John Tyson, Biological Sciences, Virginia Tech
Objectives: Microbial systems provide a unique setting for probing biological dynamics at multiple scales (sub-cellular, cellular and population levels). The free-living aquatic bacterium Caulobacter crescentus is a model organism for studying the cell cycle; it exhibits a dimorphic cell division cycle. Each division results in two morphologically distinct cells: a sessile stalked cell and a motile swarmer cell. The stalked cell remains anchored to a substrate and, provided there are sufficient local nutrients, continues to grow, replicate its DNA and produce new daughter cells. The swarmer cell swims off to find a new location of its own, where it differentiates into a stalked cell and completes the life cycle.
Over the last decade, outstanding experimental advances have enabled molecular biologists to gather detailed data on spatiotemporal protein-localization dynamics of key proteins governing the cell cycle of C. crescentus. More recently, the development of a versatile quantitative live single-cell imaging system allows observing cell shape dynamics and protein localization dynamics in individual C. crescentus cells for hundreds of generations, thus providing high quality data both at the molecular and single-cell level. More conventional methods, such as flow cytometry and population growth studies allow quantification at the population levels.

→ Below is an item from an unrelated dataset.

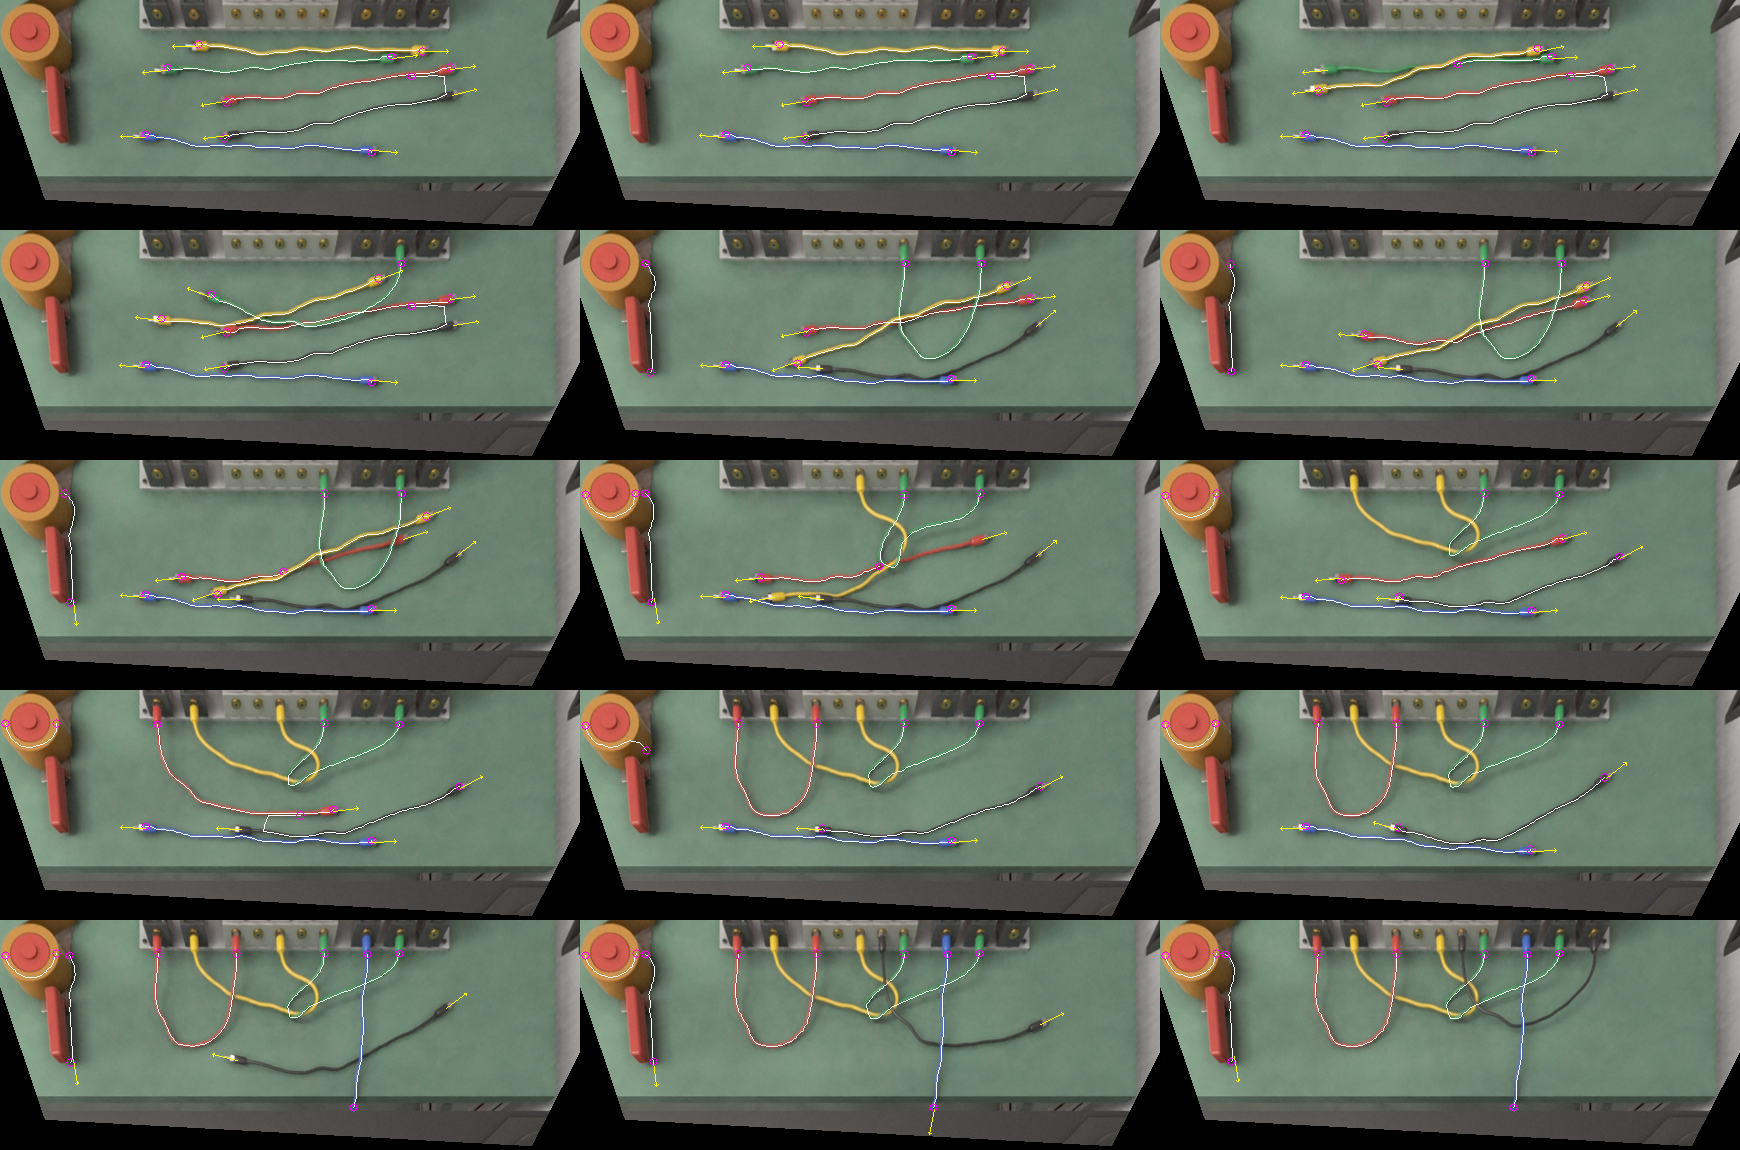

It is thus timely to now combine the wealth of available data at the molecular, single-cell and population levels, to build a multiscale, highly constrained, predictive model of the cell cycle of C. crescentus. Additionally this integrative model must also captures the inherent stochasticity of the underlying processes, and thus the resultant stochasticity in cell-division times for this model organism.
This working group brings together active researchers working on various aspects of C. crescentus cell-cycle dynamics, including experimentalists, modelers and theorists, to discuss recent progress in this field, accelerate collaboration among them, and to produce an integrative model in the end. The working group consists of active researchers, including six biologists, and eight others from mathematics, physics, chemistry, computer science, and bioengineering.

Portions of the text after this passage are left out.